RUDOLF VIRCHOW
Rudolf Virchow, the son of a small farmer and shopkeeper, was born at Schivelbein, in Pomerania, on October 13, 1821. He graduated in medicine at Berlin, and was appointed lecturer at the University, but his political enthusiasm brought him into disfavour. In 1849 he was removed to Wurzburg, where he was made professor of pathology, but in 1856 he returned to Berlin as Professor and Director of the Pathological Institute, and there acquired world-wide fame. His celebrated work, "Cellular Pathology as based on Histology," published in 1856, marks a distinct epoch in the science. Virchow established what Lord Lister describes as "the true and fertile doctrine that every morbid structure consists of cells which have been derived from pre-existing cells as a progeny." Virchow was not only distinguished as a pathologist, he also gained considerable fame as an archæologist and anthropologist. During the wars of 1866 and 1870–71, he equipped and drilled hospital corps and ambulance squads, and superintended hospital trains and the Berlin military hospital. War over, he directed his attention to sanitation and the sewage problems of Berlin. Virchow was a voluminous author on a variety of subjects, perhaps his most well-known works being "Famine Fever" and "Freedom of Science." He died on September 5, 1902.
The Cell and the Tissues
The chief point in the application of Histology to Pathology is to obtain recognition of the fact that the cell is really the ultimate morphological element in which there is any manifestation of life.

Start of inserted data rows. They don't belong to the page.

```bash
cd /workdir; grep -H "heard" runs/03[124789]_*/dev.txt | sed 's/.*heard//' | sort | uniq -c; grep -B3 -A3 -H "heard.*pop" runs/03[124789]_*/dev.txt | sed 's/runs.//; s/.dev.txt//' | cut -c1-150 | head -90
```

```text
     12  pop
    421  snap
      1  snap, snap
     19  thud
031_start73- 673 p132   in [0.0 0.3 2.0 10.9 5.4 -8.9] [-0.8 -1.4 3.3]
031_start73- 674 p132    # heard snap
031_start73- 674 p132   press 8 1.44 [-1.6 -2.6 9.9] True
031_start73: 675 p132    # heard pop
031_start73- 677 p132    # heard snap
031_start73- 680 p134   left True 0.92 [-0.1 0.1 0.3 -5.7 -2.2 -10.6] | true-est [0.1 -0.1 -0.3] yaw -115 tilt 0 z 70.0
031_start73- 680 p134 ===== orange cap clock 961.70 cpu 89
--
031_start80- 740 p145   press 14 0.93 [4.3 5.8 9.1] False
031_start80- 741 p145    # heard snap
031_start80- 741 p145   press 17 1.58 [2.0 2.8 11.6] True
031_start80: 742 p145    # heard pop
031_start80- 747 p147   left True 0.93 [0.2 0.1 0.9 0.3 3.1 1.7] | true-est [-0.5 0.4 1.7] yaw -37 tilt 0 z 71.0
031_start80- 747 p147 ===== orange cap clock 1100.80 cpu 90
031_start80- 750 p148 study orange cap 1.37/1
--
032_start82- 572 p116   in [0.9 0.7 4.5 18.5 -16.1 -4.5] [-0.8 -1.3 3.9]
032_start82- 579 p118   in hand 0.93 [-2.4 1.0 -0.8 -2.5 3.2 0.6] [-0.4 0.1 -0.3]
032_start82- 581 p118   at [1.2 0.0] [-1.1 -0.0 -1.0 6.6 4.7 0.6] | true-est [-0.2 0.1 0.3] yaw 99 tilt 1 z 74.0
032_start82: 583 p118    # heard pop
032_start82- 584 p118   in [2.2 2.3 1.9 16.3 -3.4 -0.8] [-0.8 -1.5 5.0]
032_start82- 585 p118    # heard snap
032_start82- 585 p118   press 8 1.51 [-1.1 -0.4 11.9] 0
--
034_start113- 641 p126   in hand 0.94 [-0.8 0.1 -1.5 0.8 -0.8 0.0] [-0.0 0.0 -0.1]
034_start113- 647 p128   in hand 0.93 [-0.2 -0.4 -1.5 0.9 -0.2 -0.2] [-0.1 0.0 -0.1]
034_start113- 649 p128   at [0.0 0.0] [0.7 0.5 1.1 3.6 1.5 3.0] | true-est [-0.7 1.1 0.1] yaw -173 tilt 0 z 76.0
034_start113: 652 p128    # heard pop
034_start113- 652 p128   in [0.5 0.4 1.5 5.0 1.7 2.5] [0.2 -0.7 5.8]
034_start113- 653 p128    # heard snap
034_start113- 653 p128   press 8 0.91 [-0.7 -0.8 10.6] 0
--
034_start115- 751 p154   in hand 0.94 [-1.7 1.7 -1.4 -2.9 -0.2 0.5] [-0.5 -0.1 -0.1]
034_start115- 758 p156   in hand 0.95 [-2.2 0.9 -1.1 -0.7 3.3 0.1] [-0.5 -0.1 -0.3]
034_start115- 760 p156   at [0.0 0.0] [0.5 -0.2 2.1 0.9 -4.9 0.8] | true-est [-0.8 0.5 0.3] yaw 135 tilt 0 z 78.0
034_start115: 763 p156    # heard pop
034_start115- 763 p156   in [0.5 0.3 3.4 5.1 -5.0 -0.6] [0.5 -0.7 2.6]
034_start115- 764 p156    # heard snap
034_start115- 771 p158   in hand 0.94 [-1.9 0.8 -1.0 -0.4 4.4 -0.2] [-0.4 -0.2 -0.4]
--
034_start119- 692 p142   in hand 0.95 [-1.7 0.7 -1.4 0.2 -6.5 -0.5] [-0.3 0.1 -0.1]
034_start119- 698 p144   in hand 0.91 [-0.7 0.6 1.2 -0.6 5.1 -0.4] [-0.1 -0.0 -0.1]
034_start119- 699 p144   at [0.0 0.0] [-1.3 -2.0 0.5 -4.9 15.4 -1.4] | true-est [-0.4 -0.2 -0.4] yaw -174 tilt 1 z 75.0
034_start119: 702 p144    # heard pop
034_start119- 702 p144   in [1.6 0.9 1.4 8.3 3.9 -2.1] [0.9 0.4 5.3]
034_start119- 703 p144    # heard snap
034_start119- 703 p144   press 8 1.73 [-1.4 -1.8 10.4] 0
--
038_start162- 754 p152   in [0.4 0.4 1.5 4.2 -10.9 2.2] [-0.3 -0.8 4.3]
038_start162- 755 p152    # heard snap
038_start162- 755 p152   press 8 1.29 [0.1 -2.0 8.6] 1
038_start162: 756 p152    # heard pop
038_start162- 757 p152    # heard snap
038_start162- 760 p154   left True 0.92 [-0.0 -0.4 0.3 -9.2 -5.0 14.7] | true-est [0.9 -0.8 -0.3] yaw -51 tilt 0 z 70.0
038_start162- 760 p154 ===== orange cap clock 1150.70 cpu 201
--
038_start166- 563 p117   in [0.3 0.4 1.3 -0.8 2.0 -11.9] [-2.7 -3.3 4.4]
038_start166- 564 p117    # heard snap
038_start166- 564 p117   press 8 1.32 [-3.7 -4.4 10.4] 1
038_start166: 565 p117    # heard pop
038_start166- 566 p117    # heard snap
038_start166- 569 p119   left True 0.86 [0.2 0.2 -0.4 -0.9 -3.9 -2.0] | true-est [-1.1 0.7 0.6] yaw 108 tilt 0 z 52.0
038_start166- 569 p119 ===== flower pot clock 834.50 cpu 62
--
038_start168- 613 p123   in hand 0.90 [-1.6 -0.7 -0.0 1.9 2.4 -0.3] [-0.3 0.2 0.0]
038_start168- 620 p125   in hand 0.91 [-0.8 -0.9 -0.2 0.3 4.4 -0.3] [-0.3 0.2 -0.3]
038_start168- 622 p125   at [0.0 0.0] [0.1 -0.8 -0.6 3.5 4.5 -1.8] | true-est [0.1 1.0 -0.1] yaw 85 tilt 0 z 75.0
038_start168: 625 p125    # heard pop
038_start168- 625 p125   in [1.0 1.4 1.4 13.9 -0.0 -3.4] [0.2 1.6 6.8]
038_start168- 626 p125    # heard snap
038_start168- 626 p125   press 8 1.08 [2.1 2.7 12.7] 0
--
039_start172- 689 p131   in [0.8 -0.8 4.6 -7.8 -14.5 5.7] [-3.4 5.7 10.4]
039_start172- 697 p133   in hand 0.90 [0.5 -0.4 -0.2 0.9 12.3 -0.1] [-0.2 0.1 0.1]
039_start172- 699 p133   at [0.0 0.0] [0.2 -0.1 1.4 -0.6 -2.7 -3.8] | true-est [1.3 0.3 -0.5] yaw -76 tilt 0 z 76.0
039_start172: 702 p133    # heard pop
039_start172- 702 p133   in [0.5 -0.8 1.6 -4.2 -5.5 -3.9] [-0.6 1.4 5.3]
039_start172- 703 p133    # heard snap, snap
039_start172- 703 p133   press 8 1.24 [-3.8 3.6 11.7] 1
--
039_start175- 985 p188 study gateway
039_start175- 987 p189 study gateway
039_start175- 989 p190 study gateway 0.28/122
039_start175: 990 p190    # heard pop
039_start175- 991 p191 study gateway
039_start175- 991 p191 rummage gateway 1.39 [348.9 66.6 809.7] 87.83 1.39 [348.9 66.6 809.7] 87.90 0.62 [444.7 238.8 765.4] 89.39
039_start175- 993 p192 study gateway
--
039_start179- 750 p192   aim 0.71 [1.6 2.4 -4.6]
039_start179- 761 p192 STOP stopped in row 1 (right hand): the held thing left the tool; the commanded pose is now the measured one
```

In certain respects animal cells differ from vegetable cells; but in essentials they are the same; both consist of matter of a nitrogenous nature.
When we examine a simple cell, we find we can distinguish morphological parts. In the first place, we find in the cell a round or oval body known as the nucleus. Occasionally the nucleus is stallate or angular; but as a rule, so long as cells have vital power, the nucleus maintains a nearly constant round or oval shape. The nucleus in its turn, in completely developed cells, very constantly encloses another structure within itself—the so-called nucleolus. With regard to the question of vital form, it cannot be said of the nucleolus that it appears to be an absolute essential, and in a considerable number of young cells it has as yet escaped detection. On the other hand, we regularly meet with it in fully-developed, older forms, and it therefore seems to mark a higher degree of development in the cell.
According to the view which was put forward in the first instance by Schleiden, and accepted by Schwann, the connection between the three co-existent cell-constituents was long thought to be of this nature: that the nucleolus was the first to show itself in the development of tissues, by separating out of a formative fluid (blastema, cyto-blastema), that it quickly attained a certain size, that then fine granules were precipitated out of the blastema and settled around it, and that about these there condensed a membrane. In this way a nucleus was formed about which new matter gradually gathered, and in due time produced a little membrane. This theory of the formation of the cell is designated the theory of free cell formation—a theory which has been now almost entirely abandoned.
It is highly probable that the nucleus plays an extremely important part within the cell—a part less connected with the function and specific office of the cell, than with its maintenance and multiplication as a living part. The specific (animal) function is most distinctly manifested in muscles, nerves, and gland cells, the peculiar actions of which—contraction, sensation, and secretion—appear to be connected in no direct manner with the nuclei. But the permanency of the cell as an element seems to depend on nucleus, for all cells which lose their nuclei quickly die, and break up, and disappear.